The timing appears deliberate, as the AI landscape continues to evolve at a rapid pace. Kozlov observed that recent months have seen significant developments, including DeepSeek challenging assumptions about model training, MCP introducing new standards for LLM interfaces, and OpenAI's o4 model making significant strides.
For marketing professionals, these developments have substantial implications. The emergence of accessible agent-building platforms enables marketers to develop more sophisticated, automated customer engagement systems. AutoRAG's ability to efficiently process and retrieve information from marketing content can enhance knowledge management and customer support applications. Meanwhile, the database visualization and management capabilities from Outerbase could improve analysis of marketing data and campaign performance metrics.
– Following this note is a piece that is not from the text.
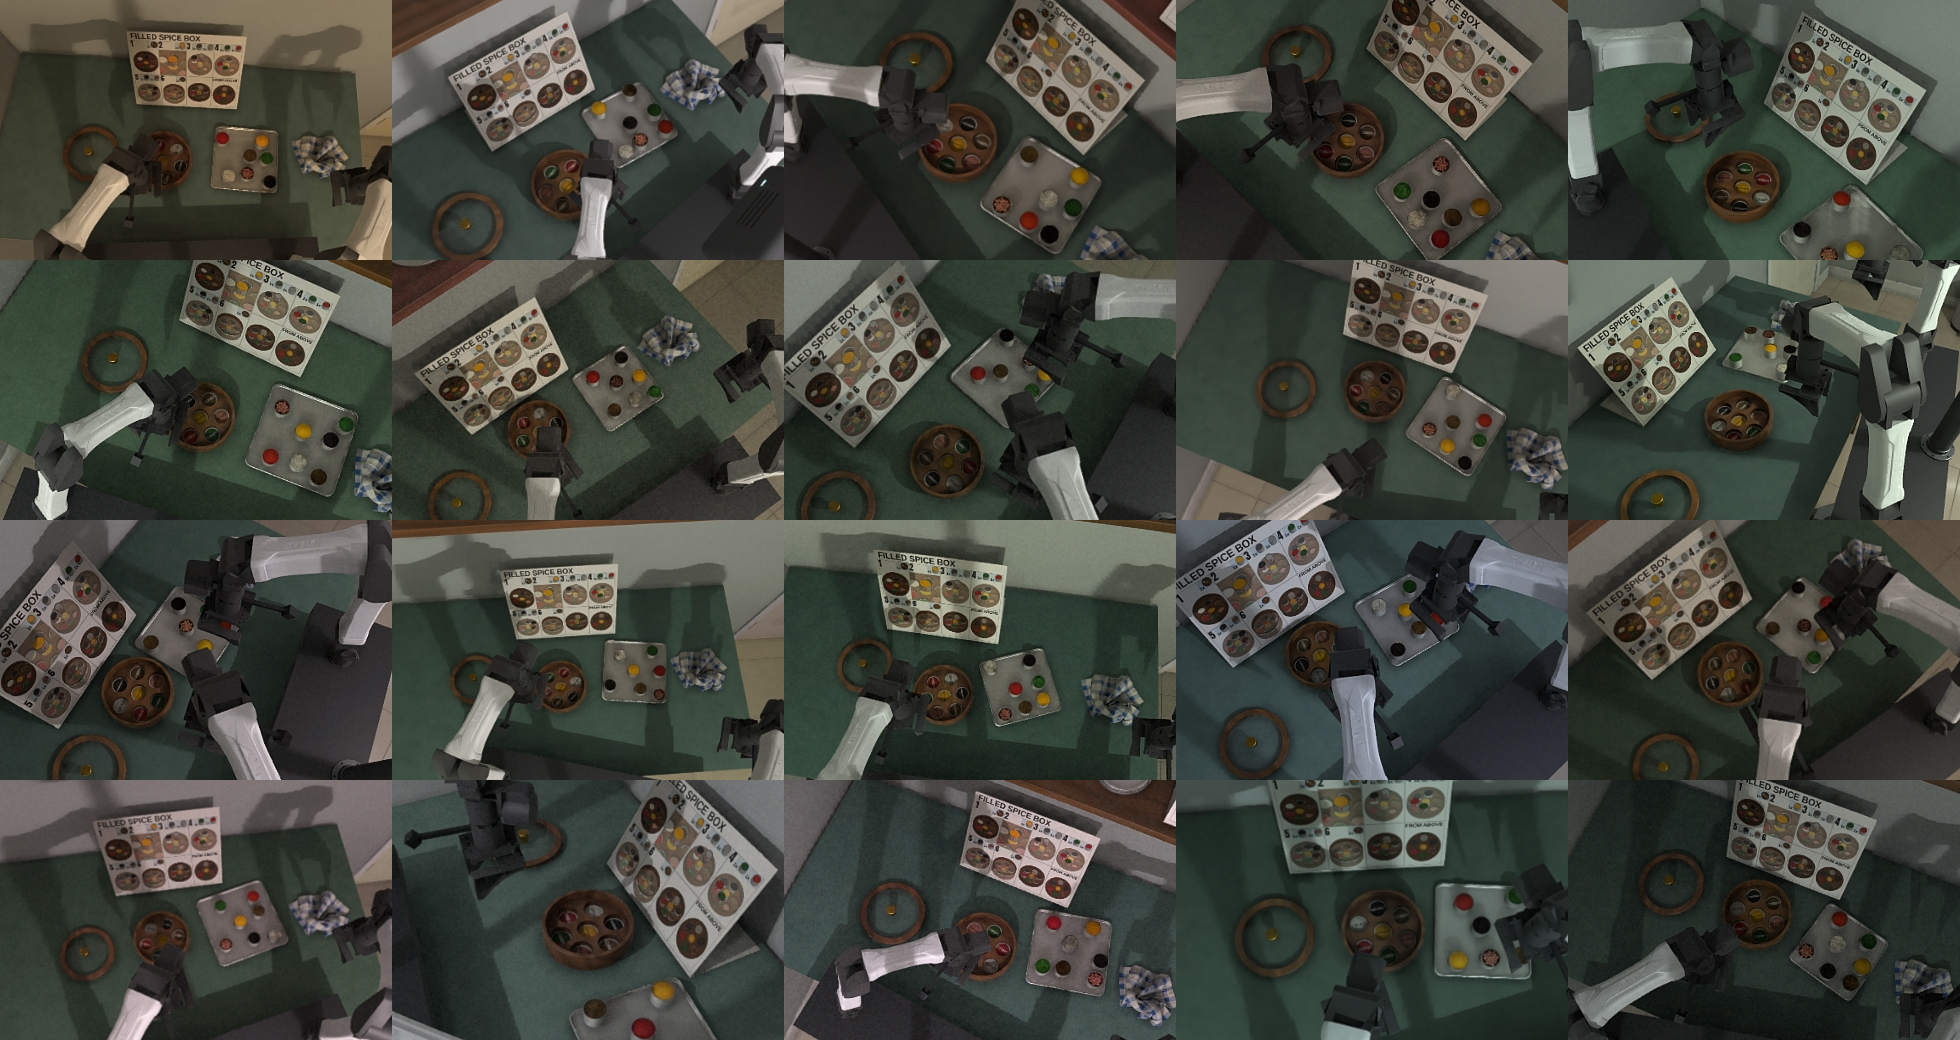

The Agents SDK with MCP client support potentially enables marketing teams to build AI agents that can interact with multiple marketing platforms and data sources on behalf of users, streamlining complex multi-channel workflows. The adoption of Workflows for durable execution could provide more reliable automation of marketing processes that involve multiple steps and external service interactions.
As these technologies mature, marketing professionals will likely see opportunities to deploy increasingly autonomous systems that can handle complex tasks like content optimization, audience targeting, and campaign management with less direct human intervention.
With these announcements, Cloudflare continues to position itself as a comprehensive platform for developers building applications in the AI era. The company's approach focuses on solving the infrastructure challenges that can slow development, allowing developers to concentrate on creating value through their applications rather than managing underlying systems.
Timeline
- April 6, 2025: Rita Kozlov kicks off Cloudflare's Developer Week 2025 with introductory blog post.
- April 7, 2025: Cloudflare announces acquisition of Outerbase to enhance database and agent developer experience.
- April 7, 2025: Cloudflare Workflows reaches general availability with new waitForEvent API for human-in-the-loop processes.
- April 7, 2025: AutoRAG enters open beta, offering fully managed Retrieval-Augmented Generation capabilities.
- April 7, 2025: Enhanced MCP capabilities announced, including authentication integrations with Stytch, Auth0, and WorkOS.
- April 7, 2025: Durable Objects becomes available on the free tier to lower barriers to agent development.
- October 15, 2025: Scheduled shutdown date for the hosted Outerbase cloud service.